Kinder, die in der Grundschule erst einmal Deutsch lernen
müssen, haben aber eindeutig schlechtere Start-Chancen: 60
Prozent der nichtdeutschen Zweitklässler sind schwach im
Lesen, bei den deutschen Kindern sind es lediglich 25 Prozent,
ergab ein Berliner Lesetest, an dem im Frühjahr 2004 fast
25.000 Zweitklässler teilnahmen. Hinzukommt, dass der
Vormittag in der Schule oft nicht ausreicht, wenn sonst nur
Türkisch gesprochen wird. Eine deutlich verbesserte
Sprachförderung in Kindergärten und Schulen gehört
deshalb zu den Standardforderungen in der Bildungsdiskussion.
Ahmet Öztürk unterrichtet heute an der
Aziz-Nesin-Schule in Kreuzberg, einer so genannten Europa-Schule
mit interkulturellem Ansatz. Hier läuft der Unterricht auf
Deutsch und Türkisch, muslimische und christliche Feste sind
gleich wichtig. Das Prinzip der Europa-Schule besagt, dass die
Hälfte der Kinder Deutsch als "Hauptsprache" sprechen soll,
die andere Türkisch. "Wir haben aber keine 50 Prozent Kinder
aus deutschen Familien," sagt Christel Kottmann-Mentz, die
Rektorin. Denn Deutsch als Hauptsprache kann bedeuten, dass beide
Eltern türkischer Herkunft sind, zu Hause aber Deutsch
sprechen. 40 Jahre nach der Anwerbung der ersten Gastarbeiter hat
sich in Deutschland längst eine türkische Mittel- und
Akademikerschicht entwickelt, die Deutsch mindestens so gut wie
Türkisch beherrscht. "Auch diese türkischen Eltern
möchten gerne möglichst viele deutsche Eltern an der
Schule. Sie fühlen sich dadurch aufgewertet", sagt
Kottmann-Mentz. Andere Grundschulen in typischen Migrantenbezirken
wie Kreuzberg und Neukölln klagen darüber, dass
bildungsbewusste Familien wegziehen, wenn ihre Kinder ins
schulpflichtige Alter kommen.
Muttersprache gut beherrschen
Schüler aus so genannten "bildungsfernen" Familien werden
beim Lernen oft nicht unterstützt - egal, ob die Eltern
Türken sind oder Deutsche. "Es reicht einfach nicht, wenn
Eltern sagen: Lies ein Buch!, selbst aber nie ein Buch zur Hand
nehmen", sagt die türkischstämmige Lehrerin Selma
Rohrwasser von der Nesin-Schule, "Kinder brauchen Vorbilder".

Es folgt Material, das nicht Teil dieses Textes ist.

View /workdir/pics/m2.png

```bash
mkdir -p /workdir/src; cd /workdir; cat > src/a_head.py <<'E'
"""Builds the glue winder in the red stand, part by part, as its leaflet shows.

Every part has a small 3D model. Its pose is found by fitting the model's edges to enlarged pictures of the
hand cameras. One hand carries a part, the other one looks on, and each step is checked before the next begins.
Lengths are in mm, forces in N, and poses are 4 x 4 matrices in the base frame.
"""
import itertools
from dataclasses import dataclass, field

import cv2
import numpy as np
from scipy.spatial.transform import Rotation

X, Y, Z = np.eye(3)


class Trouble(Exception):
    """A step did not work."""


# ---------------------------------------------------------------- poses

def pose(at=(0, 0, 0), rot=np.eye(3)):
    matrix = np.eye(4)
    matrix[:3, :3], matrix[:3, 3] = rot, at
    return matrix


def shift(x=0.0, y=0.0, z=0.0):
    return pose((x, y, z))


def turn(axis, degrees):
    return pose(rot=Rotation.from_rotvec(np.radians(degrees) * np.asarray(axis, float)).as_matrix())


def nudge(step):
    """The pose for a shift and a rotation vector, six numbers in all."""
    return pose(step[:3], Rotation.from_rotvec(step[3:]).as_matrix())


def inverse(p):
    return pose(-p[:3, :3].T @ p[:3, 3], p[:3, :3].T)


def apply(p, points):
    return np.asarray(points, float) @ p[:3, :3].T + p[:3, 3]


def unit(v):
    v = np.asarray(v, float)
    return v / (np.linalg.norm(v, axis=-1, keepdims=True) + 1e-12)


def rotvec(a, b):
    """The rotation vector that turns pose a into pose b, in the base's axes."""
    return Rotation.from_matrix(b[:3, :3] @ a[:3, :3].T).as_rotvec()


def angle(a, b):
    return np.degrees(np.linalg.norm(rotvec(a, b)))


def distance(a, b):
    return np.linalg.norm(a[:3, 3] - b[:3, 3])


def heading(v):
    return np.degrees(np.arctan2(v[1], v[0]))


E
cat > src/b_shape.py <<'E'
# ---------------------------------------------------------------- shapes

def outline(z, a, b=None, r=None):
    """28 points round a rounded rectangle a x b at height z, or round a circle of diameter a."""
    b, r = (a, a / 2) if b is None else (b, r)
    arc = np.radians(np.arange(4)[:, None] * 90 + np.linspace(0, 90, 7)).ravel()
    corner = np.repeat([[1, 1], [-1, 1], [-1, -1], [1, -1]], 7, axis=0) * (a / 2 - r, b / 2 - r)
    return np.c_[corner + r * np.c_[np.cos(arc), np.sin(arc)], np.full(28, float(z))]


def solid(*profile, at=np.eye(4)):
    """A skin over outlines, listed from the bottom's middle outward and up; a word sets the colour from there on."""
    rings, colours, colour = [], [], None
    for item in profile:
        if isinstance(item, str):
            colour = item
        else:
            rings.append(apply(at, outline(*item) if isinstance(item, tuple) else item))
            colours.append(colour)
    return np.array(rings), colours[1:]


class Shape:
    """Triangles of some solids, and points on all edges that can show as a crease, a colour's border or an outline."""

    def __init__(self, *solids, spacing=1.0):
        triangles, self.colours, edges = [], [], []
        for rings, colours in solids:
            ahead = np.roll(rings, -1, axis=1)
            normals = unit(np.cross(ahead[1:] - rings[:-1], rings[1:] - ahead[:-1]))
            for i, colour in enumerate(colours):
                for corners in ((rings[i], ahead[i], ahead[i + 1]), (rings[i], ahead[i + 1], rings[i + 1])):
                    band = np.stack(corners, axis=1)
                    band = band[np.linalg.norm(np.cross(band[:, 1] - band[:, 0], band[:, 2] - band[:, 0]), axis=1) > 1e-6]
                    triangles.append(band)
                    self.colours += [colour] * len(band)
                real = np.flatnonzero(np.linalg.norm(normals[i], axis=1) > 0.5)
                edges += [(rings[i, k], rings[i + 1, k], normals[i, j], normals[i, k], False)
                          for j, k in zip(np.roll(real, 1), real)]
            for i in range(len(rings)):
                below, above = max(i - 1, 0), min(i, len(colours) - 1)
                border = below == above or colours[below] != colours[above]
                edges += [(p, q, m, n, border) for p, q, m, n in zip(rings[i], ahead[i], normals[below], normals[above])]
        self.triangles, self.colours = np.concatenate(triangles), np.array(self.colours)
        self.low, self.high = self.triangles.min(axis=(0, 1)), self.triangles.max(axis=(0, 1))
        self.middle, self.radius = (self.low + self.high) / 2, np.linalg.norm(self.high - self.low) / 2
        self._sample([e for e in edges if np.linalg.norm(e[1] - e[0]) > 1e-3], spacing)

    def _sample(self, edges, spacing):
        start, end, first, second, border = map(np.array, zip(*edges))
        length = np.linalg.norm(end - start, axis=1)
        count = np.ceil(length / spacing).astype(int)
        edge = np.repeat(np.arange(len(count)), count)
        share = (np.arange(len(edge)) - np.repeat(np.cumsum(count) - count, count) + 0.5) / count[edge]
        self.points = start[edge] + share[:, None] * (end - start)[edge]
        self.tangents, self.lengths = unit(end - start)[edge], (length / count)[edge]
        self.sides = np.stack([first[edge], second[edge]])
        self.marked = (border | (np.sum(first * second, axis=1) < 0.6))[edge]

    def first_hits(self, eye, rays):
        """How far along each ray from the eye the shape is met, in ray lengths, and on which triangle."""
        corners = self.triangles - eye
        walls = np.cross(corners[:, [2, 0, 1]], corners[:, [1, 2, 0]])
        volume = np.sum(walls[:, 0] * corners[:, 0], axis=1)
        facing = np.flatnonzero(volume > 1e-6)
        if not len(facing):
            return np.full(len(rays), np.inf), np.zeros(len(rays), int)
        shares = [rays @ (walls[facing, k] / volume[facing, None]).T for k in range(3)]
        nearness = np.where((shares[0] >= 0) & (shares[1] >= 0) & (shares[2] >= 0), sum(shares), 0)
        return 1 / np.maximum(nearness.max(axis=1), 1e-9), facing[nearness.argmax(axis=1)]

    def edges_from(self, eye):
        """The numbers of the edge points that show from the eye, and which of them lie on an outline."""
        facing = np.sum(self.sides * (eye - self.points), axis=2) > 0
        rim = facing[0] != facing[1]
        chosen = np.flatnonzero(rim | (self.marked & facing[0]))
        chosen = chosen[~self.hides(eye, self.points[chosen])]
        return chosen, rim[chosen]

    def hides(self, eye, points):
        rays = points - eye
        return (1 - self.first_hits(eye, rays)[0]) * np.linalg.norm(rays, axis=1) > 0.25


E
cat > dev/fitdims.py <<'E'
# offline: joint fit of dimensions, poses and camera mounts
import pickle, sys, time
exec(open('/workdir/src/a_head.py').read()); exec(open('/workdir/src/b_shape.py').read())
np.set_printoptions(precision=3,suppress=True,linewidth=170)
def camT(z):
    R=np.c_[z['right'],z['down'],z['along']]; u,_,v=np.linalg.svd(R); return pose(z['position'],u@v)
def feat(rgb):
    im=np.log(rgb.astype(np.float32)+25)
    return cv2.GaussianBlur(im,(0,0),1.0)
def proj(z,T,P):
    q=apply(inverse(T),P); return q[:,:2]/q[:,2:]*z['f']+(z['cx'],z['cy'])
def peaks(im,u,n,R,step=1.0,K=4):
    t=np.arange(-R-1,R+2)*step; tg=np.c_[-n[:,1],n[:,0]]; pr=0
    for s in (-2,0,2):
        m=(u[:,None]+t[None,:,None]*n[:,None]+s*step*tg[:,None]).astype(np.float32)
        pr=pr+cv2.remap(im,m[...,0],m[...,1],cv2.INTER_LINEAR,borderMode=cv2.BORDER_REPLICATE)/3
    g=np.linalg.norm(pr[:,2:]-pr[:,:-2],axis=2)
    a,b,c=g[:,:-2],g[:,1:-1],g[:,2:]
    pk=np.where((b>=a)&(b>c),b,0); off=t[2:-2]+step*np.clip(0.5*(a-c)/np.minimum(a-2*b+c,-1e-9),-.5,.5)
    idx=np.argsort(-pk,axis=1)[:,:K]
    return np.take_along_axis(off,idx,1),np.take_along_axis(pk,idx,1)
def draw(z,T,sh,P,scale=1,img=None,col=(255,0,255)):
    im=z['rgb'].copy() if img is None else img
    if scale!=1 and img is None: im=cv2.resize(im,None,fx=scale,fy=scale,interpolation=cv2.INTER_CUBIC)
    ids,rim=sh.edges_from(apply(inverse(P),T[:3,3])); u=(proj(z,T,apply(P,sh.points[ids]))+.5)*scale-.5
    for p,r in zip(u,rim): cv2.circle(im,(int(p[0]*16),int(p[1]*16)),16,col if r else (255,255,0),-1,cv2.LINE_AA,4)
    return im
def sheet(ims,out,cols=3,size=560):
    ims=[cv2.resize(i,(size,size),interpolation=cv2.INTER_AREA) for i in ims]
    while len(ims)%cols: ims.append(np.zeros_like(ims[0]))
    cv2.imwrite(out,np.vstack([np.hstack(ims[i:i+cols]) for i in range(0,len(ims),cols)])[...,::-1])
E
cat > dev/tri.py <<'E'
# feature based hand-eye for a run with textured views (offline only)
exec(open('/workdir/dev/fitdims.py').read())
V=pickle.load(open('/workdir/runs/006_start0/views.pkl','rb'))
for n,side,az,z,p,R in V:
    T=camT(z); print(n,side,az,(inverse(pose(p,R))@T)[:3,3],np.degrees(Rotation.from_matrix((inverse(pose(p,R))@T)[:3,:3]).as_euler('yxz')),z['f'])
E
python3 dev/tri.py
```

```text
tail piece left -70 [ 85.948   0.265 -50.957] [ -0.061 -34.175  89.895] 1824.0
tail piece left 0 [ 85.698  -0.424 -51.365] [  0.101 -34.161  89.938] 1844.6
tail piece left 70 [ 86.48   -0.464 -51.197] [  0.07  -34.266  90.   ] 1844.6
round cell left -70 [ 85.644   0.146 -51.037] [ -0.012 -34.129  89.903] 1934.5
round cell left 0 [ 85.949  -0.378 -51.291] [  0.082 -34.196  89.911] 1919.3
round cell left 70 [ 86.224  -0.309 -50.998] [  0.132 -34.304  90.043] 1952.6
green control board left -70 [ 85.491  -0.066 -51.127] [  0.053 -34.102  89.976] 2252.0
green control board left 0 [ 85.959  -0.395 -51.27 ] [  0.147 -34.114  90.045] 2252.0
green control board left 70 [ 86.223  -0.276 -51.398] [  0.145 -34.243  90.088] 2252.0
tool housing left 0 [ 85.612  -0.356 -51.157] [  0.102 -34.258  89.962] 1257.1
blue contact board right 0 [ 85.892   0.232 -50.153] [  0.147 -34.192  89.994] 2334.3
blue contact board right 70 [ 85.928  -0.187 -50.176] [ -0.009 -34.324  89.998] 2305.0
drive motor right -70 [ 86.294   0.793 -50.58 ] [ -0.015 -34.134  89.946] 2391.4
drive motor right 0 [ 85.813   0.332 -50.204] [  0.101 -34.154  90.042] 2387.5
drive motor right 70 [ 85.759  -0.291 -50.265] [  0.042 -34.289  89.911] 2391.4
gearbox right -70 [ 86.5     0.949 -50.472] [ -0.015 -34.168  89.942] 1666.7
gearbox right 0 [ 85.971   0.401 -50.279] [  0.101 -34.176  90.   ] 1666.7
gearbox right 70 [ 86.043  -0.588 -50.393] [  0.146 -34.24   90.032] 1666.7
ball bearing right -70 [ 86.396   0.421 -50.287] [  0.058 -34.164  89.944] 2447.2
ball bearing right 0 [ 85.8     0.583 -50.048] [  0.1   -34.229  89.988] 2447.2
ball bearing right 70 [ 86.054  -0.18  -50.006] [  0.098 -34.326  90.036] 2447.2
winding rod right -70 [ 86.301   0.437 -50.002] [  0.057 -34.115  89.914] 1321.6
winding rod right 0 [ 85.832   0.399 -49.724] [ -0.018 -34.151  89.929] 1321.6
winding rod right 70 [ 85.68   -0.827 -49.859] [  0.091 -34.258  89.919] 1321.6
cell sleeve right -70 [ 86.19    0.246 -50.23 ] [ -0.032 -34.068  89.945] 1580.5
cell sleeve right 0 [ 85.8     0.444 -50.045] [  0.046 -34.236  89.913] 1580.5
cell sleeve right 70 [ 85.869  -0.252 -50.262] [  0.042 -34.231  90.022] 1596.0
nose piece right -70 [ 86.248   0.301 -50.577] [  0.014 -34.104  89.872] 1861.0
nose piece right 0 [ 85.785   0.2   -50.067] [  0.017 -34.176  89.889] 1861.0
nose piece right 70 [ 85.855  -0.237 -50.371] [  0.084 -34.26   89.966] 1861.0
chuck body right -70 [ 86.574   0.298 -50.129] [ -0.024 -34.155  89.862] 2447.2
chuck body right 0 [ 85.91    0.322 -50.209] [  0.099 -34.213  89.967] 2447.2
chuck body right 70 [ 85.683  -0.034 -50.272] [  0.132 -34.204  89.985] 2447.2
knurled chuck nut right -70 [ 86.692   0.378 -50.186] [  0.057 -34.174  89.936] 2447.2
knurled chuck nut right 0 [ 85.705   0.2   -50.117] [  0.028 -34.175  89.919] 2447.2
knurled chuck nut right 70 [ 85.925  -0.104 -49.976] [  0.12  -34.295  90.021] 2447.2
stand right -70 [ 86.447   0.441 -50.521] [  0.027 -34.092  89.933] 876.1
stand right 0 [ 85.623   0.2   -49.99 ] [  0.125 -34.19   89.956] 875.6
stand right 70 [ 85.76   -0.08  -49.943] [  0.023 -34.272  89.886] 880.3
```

Wenn türkische Kinder ihre Muttersprache beim Schuleintritt
gut beherrschen, dann lernen sie auch parallel gut Deutsch hinzu,
ist die Erfahrung ihres Kollegen Ahmet Öztürk. "Aber
viele Kinder sind auch in ihrer Muttersprache nicht auf der
Höhe. Sie sprechen zu Hause nur einfaches
Umgangstürkisch". Dabei sei die Bildung ihrer Kinder für
die allermeisten Migranten ganz wichtig: "Fast alle wollen ihre
Kinder aufs Gymnasium schicken. Sie denken nach dem Muster: Unseren
Kindern soll es einmal besser gehen als uns." Doch der Anteil der
Türken unter den Gymnasiasten in Berlin ist in den vergangenen
zehn Jahren lediglich um 0,6 Prozent gestiegen. In den Statistiken
tauchen allerdings jene Türken, die inzwischen die deutsche
Staatsangehörigkeit angenommen haben, nicht mehr auf. Wie
viele der 12.258 deutschen Abiturienten türkischer Abstammung
sind, ist deshalb nicht ermittelbar.
"Integration durch Bildung", heißt das Förderprogramm,
das der Berliner Schulsenator Böger auf der Feier für
türkische Abiturienten ankündigt. Im nächsten
Schuljahr will er speziell 15 Lehrer mit Migrationshintergrund
einstellen. "Mehr türkischstämmige Lehrer wären gut,
um zu zeigen, dass auch Türken in Deutschland angesehene
Berufe haben", findet der Abiturient Cihan, der selbst in seiner
Schullaufbahn nur deutschen Lehrer begegnet ist. "Wenn wir einen
neuen Lehrer bekamen, hatte ich im ersten Halbjahr immer eine
schlechtere Note als im zweiten", sagt der Einser-Abiturient. Er
führt dies auch auf Vorurteile zurück: Die Lehrer mussten
erst merken, wie gut er wirklich war.
Ähnliche Erfahrungen hat der kurdische Abiturient Roj
Al-Yousef gemacht. "Manche Lehrer haben gedacht: Der Junge ist
Ausländer, der hat keine Ahnung. Dann haben sie mir Worte
erklärt. So klischeehaft", sagt er und grinst. Er darf auf der
Feier eine Rede halten. "Diese Veranstaltung setzt ein Zeichen,"
sagt Roj Al-Yousef. Eine gute Ausbildung sei für seine
Generation nicht mehr so unerschlossen wie noch am Anfang für
die ersten Gastarbeiter. "Mein Abi kann mir keiner mehr nehmen,"
sagt er, sein Stolz ist hörbar. "Wir ziehen die voll durch,
die Integration!" Tina Heidborn
Tina Heidborn ist freie Journalistin in Berlin.